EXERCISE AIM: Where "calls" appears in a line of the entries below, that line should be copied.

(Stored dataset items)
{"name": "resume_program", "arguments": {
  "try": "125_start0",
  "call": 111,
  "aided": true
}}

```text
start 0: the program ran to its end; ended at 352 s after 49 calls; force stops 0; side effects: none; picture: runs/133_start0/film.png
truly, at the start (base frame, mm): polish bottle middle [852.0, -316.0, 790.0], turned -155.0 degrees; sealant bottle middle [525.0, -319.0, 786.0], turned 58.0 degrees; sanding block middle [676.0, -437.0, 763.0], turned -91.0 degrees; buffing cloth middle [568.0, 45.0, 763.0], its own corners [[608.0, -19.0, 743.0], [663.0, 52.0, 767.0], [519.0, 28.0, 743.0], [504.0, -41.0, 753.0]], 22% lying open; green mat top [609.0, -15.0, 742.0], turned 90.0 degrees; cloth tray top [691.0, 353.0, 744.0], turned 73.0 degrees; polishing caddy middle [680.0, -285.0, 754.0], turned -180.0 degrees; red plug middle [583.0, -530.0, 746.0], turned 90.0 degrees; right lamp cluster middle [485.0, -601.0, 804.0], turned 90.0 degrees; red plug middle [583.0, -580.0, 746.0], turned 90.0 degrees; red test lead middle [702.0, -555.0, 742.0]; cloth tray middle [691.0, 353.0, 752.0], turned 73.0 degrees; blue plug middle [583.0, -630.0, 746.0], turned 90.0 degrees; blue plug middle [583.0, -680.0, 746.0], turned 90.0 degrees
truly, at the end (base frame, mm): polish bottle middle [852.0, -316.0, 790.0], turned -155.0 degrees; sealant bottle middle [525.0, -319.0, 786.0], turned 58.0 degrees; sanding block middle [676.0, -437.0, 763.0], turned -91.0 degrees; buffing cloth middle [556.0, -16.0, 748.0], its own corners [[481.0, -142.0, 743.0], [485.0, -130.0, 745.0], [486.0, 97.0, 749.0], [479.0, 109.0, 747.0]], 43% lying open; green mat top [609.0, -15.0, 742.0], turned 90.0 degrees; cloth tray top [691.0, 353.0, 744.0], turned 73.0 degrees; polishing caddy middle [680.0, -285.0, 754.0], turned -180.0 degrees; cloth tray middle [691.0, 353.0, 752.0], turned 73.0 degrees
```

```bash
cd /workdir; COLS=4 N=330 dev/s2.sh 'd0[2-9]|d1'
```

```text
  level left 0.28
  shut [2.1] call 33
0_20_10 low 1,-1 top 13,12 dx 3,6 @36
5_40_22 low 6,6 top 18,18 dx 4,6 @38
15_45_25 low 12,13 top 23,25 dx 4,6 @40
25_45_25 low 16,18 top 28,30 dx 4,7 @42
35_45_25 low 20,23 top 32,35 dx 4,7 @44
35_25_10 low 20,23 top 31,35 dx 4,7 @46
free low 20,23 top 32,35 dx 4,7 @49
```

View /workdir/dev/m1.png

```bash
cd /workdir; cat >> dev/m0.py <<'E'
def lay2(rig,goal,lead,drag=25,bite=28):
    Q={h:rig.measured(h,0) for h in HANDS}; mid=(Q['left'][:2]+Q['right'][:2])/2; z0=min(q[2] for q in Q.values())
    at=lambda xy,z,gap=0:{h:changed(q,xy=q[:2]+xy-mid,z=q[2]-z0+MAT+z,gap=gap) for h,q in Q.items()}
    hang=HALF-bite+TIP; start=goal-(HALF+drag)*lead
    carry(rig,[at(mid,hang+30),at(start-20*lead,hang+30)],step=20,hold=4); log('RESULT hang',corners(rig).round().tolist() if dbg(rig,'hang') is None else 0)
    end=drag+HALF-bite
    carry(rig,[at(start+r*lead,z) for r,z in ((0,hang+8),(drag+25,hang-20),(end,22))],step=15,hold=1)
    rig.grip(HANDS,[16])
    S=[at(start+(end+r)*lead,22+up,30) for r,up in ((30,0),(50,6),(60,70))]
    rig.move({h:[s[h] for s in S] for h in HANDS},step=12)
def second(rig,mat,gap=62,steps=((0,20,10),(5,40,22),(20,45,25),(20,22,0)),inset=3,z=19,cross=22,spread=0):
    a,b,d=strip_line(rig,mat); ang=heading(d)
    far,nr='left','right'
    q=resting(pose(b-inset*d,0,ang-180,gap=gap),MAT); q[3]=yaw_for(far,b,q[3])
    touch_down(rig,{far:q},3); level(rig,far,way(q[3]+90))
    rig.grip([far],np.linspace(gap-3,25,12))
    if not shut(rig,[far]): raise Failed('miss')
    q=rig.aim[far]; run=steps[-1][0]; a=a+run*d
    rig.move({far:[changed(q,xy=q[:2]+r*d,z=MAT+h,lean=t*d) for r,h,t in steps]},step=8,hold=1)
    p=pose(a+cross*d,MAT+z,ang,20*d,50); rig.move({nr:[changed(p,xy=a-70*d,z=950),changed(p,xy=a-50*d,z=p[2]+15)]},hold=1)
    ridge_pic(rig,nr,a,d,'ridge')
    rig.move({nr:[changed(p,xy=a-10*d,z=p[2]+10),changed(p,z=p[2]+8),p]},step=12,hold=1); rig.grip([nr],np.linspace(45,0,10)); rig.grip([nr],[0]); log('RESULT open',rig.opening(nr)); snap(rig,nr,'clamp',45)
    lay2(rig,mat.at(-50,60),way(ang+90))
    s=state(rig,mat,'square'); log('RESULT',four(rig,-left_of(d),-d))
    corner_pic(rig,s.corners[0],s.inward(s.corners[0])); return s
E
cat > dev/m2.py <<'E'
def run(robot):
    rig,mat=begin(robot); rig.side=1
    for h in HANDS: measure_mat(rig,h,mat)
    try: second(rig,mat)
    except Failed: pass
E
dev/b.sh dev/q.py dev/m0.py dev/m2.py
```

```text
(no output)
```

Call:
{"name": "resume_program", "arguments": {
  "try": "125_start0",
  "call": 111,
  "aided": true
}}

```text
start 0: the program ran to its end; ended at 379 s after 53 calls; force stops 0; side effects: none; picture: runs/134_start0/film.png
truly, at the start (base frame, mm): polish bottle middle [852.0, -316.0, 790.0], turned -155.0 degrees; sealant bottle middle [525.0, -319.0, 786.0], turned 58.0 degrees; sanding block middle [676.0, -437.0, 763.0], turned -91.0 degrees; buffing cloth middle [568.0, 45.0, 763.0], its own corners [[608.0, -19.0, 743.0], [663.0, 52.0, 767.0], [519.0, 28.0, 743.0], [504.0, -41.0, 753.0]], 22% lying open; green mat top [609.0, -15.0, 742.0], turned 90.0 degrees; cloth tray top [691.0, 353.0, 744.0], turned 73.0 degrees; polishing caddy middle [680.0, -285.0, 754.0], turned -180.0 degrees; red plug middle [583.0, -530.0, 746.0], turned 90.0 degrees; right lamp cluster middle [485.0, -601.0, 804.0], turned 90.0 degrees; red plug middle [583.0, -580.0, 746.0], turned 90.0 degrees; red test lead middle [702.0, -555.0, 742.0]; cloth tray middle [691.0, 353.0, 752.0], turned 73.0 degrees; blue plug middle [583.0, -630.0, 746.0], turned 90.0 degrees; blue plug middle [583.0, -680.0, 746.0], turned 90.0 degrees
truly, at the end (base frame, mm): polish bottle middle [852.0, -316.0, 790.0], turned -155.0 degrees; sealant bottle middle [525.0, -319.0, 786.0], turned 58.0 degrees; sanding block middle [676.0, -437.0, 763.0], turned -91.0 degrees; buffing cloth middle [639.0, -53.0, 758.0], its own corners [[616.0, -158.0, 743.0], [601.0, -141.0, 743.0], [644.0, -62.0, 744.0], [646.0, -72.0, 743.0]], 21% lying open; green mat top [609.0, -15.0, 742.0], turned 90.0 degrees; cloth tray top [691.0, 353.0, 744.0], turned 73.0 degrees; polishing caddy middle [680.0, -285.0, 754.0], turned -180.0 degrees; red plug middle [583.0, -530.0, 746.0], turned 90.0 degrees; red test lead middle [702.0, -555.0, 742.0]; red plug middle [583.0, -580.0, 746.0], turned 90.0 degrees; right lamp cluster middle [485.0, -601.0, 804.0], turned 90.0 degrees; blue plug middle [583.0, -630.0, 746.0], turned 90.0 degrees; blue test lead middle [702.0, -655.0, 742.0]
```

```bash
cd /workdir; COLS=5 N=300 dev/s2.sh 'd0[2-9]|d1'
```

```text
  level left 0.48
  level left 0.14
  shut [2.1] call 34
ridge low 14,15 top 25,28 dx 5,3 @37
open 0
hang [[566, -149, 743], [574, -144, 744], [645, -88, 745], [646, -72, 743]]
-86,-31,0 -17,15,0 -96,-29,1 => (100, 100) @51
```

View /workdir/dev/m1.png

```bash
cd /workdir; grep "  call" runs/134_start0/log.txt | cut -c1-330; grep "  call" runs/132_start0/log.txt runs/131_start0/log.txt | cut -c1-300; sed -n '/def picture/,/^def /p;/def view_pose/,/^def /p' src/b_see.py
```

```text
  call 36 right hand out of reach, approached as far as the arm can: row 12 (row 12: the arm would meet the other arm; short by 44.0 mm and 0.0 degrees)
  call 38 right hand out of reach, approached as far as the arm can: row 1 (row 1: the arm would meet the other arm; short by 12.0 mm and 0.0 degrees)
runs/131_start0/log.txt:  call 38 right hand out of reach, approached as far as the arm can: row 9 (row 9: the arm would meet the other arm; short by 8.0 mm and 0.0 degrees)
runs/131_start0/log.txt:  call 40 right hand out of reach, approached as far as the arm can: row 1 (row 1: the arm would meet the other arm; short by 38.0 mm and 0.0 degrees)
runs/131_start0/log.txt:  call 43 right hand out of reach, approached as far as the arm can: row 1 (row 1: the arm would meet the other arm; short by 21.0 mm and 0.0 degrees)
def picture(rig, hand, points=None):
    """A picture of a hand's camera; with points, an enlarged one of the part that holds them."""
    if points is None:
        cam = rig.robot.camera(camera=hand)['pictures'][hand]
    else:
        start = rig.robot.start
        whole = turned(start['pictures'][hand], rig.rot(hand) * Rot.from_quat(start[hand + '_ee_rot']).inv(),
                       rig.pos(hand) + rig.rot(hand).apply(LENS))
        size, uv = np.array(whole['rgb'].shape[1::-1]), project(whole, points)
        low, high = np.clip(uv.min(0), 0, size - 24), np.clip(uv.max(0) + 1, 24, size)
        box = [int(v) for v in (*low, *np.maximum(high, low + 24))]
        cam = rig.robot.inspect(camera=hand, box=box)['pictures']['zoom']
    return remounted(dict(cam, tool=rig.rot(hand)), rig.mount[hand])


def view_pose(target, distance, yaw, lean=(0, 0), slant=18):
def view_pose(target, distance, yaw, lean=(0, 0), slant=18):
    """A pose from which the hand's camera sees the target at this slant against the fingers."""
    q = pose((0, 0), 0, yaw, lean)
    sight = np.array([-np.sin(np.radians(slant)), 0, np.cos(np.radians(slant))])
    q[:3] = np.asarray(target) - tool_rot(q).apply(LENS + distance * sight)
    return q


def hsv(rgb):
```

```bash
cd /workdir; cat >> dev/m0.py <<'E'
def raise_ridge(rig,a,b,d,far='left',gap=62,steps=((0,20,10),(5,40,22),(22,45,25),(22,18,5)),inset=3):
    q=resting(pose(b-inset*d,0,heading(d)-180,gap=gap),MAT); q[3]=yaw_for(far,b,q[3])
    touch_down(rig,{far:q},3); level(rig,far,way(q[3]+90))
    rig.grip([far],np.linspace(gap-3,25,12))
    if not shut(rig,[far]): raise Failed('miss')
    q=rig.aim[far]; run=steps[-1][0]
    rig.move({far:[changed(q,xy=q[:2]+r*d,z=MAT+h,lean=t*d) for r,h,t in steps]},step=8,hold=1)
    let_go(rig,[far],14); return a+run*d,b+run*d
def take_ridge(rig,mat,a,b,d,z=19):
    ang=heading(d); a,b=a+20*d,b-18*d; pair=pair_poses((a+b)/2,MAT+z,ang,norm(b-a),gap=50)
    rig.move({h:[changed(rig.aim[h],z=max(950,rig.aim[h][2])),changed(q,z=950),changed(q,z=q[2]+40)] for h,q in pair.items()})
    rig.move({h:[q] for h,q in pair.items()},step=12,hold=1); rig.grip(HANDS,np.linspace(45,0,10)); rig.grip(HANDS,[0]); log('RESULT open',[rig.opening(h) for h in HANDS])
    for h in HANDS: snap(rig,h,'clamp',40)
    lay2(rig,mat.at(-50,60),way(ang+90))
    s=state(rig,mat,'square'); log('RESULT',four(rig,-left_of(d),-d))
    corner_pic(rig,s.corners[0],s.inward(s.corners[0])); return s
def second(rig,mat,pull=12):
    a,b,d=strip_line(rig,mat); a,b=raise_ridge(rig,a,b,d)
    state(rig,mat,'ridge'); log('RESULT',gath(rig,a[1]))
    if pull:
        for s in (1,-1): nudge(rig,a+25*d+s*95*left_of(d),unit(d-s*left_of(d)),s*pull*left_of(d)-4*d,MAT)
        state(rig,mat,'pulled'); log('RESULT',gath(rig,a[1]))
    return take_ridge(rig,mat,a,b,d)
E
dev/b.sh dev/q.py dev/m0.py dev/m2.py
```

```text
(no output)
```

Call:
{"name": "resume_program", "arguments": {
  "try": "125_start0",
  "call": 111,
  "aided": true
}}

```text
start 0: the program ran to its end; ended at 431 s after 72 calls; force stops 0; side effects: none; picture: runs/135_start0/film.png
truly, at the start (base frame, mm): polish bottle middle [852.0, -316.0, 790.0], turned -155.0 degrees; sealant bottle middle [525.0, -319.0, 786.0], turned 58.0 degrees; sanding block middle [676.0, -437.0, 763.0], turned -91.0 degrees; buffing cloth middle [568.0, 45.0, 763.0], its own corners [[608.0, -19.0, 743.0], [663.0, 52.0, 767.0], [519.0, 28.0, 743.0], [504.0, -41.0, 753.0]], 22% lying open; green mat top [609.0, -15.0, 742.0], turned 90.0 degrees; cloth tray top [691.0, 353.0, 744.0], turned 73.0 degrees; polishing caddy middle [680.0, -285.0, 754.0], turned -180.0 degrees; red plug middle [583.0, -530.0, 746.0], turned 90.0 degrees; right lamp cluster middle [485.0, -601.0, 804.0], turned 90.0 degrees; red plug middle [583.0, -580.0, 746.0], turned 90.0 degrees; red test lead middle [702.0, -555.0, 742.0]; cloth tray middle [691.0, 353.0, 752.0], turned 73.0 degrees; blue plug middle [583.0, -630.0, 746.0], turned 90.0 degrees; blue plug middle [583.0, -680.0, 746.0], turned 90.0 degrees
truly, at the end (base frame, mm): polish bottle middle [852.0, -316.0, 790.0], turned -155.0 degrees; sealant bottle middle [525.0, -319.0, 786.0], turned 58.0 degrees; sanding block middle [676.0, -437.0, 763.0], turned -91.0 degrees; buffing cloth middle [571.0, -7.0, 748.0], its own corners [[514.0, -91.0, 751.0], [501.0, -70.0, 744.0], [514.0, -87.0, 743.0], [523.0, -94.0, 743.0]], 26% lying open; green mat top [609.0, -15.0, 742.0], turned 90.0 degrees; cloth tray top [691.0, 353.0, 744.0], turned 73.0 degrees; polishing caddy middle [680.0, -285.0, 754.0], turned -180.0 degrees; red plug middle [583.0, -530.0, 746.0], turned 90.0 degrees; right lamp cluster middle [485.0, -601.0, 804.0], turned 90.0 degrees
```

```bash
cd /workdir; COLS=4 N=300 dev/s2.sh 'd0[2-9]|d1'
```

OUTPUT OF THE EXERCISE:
start 0: the program ran to its end; ended at 352 s after 49 calls; force stops 0; side effects: none; picture: runs/133_start0/film.png
start 0: the program ran to its end; ended at 379 s after 53 calls; force stops 0; side effects: none; picture: runs/134_start0/film.png
start 0: the program ran to its end; ended at 431 s after 72 calls; force stops 0; side effects: none; picture: runs/135_start0/film.png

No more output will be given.